August 18, 2010 |
A new study by a team including a professor from North Carolina State University has found a way to implement wireless monitoring technology — with uses ranging from climate control to health and safety applications — by tapping into a building’s heating, ventilating and air-conditioning (HVAC) ducts. The finding could lead to significant time and cost savings for builders and building managers, since the systems can be put into place without the expense and effort of running wires throughout the buildings.
At issue are radio-frequency identification (RFID) tags, which can be equipped with sensors that allow them to transmit information — such as temperature — back to a reader. RFID systems use centralized readers to collect data from relatively small, lightweight tags equipped with radio antennas. In an RFID system, an electronic reader broadcasts a radio wave with a specific frequency. When an RFID tag receives the transmission it absorbs energy from that transmission, enabling it to respond to the reader by the way that it reflects the wave.
The technology may also have significant applications for health and safety monitoring. “This would work with anything you can create an electronic sensor for,” says Dr. Dan Stancil, co-author of the study paper and professor and head of NC State’s Department of Electrical and Computer Engineering. The new research opens the door to RFID tag smoke detectors, carbon-monoxide monitors, or sensors that can detect chemical, biological or radiological agents.
The researchers focused on ultrahigh-frequency (UHF) RFID systems, which operate in the 902-928 MegaHertz band in North America (and on various other bandwidths in other parts of the world). When placed in open spaces, UHF RFID tags typically need to be within 5-10 meters of the reader in order to respond to a transmission. However, the researchers have found that, by tapping into a building’s HVAC system, UHF RFID tags can operate when located 30 meters or more from a reader.

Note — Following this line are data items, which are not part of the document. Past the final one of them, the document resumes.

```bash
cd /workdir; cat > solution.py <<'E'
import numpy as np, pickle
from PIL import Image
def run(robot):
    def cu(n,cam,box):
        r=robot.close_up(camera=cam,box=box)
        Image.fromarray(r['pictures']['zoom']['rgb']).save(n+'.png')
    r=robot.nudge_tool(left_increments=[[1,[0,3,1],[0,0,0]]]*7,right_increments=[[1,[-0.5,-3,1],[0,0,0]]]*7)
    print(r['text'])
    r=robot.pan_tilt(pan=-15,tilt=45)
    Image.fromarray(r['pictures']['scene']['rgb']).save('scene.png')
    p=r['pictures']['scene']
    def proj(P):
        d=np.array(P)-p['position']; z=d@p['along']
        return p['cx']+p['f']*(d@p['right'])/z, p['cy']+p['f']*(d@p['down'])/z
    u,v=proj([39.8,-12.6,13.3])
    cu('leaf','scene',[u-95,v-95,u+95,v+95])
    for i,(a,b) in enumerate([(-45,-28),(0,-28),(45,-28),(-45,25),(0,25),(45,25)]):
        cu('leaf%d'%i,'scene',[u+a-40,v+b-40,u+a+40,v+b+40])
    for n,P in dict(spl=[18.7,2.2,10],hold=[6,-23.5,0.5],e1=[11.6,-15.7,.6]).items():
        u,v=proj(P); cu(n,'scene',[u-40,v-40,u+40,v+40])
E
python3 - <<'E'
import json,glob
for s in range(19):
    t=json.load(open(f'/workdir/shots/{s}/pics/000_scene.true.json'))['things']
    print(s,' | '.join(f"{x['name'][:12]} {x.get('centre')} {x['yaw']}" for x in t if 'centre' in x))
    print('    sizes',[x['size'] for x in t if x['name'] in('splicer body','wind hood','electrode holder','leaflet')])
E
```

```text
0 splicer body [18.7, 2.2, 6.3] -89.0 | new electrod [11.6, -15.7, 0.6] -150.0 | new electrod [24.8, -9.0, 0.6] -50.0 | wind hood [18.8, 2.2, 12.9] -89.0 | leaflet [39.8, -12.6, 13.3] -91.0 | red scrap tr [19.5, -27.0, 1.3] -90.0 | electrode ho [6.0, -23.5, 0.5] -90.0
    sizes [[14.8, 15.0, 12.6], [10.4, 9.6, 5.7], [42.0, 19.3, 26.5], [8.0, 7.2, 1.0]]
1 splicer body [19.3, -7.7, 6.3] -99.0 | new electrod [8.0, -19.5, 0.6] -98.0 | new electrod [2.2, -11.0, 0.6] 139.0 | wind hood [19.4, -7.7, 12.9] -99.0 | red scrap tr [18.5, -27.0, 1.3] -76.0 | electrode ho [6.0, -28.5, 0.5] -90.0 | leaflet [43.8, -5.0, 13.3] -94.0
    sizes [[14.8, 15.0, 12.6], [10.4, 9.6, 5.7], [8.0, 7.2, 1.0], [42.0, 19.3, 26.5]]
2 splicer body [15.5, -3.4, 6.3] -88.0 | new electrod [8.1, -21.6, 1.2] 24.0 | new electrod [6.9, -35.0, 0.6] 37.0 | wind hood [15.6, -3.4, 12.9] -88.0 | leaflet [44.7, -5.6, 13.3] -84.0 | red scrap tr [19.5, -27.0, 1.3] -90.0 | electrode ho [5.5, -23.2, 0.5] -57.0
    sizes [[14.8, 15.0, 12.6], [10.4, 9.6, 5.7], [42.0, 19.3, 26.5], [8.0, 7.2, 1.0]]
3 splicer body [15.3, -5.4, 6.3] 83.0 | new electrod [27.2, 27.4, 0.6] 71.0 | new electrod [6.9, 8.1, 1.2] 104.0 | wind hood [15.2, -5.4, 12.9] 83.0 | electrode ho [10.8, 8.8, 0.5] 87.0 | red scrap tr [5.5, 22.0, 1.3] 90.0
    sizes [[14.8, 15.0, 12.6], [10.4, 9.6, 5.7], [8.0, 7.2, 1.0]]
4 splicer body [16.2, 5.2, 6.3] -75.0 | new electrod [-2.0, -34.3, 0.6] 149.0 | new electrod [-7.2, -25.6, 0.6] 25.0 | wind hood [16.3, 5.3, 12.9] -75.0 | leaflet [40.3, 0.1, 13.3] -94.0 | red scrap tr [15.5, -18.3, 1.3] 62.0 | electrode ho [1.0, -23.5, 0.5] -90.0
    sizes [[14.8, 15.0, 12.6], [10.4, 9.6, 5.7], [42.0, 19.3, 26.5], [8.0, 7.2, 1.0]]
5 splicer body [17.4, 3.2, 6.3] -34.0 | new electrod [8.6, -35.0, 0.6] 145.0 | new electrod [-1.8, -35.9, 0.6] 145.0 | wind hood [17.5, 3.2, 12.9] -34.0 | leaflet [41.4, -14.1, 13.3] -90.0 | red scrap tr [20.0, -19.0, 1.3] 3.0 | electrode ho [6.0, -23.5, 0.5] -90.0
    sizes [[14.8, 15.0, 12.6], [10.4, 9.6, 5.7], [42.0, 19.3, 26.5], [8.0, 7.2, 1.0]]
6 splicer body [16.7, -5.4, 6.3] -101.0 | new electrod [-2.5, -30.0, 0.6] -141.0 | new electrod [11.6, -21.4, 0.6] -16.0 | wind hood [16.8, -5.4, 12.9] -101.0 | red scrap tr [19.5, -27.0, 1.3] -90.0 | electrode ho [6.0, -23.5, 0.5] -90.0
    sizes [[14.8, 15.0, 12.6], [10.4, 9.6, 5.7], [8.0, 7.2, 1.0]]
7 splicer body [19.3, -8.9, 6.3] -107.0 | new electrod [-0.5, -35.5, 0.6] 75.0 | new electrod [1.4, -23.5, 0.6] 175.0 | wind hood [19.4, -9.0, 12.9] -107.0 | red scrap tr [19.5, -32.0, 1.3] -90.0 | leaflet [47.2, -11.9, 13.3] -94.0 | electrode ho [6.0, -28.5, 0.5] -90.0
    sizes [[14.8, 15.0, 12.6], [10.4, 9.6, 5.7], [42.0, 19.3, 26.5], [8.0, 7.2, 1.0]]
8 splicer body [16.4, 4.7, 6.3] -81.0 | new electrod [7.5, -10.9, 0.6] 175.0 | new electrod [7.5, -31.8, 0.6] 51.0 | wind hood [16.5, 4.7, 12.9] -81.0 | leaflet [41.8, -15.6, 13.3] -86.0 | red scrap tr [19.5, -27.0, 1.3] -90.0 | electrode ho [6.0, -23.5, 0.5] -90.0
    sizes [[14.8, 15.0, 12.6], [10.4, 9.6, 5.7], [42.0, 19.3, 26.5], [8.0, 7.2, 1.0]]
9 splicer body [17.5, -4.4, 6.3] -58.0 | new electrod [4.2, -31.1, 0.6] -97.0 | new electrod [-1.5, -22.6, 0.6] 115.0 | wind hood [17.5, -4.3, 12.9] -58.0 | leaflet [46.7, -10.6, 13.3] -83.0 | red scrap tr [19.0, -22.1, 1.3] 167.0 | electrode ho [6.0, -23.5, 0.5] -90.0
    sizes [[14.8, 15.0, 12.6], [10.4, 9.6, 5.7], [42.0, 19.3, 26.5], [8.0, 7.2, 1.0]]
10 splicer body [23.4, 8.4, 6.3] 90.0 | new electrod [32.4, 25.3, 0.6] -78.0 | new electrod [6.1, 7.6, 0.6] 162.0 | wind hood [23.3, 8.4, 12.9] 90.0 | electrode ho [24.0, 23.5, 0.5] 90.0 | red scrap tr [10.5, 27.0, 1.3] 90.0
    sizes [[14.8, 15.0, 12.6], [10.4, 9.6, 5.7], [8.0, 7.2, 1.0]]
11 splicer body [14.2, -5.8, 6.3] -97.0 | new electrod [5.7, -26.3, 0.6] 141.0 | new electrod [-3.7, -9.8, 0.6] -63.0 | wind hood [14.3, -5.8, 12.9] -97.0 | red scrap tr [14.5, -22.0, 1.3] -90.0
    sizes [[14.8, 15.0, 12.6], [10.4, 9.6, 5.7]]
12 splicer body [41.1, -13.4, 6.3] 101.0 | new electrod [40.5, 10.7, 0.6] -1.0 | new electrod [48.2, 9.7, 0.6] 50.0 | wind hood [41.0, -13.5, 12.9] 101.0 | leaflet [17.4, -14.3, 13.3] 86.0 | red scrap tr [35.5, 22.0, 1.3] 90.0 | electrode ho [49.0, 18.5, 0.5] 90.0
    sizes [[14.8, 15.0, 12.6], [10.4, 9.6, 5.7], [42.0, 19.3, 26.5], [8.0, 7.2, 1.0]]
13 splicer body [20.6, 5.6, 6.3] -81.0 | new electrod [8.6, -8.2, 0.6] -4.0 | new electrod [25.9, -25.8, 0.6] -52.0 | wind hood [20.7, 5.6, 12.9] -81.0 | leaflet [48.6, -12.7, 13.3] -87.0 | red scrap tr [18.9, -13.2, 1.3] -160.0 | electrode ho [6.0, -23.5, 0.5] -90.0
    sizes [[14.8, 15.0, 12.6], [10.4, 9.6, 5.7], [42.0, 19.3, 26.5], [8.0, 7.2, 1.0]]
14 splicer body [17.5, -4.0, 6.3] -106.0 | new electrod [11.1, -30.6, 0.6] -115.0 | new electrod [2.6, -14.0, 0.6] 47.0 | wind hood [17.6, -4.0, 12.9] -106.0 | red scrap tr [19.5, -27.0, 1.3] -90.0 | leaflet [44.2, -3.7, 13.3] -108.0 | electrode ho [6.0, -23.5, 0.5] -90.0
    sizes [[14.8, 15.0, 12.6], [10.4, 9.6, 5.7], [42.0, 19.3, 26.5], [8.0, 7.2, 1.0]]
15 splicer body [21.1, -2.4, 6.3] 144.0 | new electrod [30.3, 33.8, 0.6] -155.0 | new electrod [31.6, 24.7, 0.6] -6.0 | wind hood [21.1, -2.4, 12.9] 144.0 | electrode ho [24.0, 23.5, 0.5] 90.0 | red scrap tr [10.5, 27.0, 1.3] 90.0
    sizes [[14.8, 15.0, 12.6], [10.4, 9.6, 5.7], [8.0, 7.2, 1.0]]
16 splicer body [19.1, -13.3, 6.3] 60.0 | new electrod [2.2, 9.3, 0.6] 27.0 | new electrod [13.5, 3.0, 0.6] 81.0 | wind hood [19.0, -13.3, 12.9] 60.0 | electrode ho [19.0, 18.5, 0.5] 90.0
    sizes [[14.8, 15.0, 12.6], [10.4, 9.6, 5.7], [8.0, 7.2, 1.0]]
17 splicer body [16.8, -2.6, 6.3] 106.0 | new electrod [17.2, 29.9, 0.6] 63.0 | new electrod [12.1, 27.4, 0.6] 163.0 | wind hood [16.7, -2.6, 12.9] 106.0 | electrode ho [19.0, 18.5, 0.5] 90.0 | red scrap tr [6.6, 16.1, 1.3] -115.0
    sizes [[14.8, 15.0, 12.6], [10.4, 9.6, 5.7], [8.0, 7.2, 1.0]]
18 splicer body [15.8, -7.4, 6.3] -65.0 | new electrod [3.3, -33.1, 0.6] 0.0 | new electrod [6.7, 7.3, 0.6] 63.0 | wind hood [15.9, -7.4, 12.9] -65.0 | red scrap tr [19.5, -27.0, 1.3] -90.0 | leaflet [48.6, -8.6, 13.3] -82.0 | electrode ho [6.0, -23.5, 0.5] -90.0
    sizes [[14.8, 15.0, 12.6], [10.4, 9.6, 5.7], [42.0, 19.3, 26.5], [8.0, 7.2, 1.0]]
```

“Because you can tap into existing infrastructure, I think this technology is immediately economically viable,” Stancil says. “Avoiding the labor involved with installing traditional sensors and the related wiring would likely more than compensate for the cost of the RFID tags and readers.”
For example, existing climate-control units have thermometers placed throughout a building, each of which is connected to a central climate-control monitor via extensive wiring. However, you could distribute RFID tags with temperature sensors throughout the building instead, with short antennas connecting them to the building’s HVAC ductwork. The tags would then send temperature data wirelessly to readers via the ductwork.
The HVAC ductwork is an excellent conduit for the radio transmissions because the ducts typically consist of hollow metal pipes. Those pipes can be used to guide the radio waves, keeping the waves from dispersing, and helping to maintain a strong signal over a greater distance. The researchers performed their experiments in ductwork that was 30 meters long, and found that the RFID tags functioned well at that distance. The researchers don’t yet know how much further a tag can be from a reader and still function effectively.
The work was done by a team of researchers, all of whom are current or former Stancil students at Carnegie Mellon University: Pavel Nikitin of Intermec Technologies Corporation; Darmindra Arumugam and Matthew Chabalko of Carnegie Mellon University; and Benjamin Henty of Johns Hopkins University Applied Physics Lab. Stancil was a professor at Carnegie Mellon University before becoming head of the electrical and computer engineering department at NC State in August 2009. The research will be published in the September issue of Proceedings of the IEEE.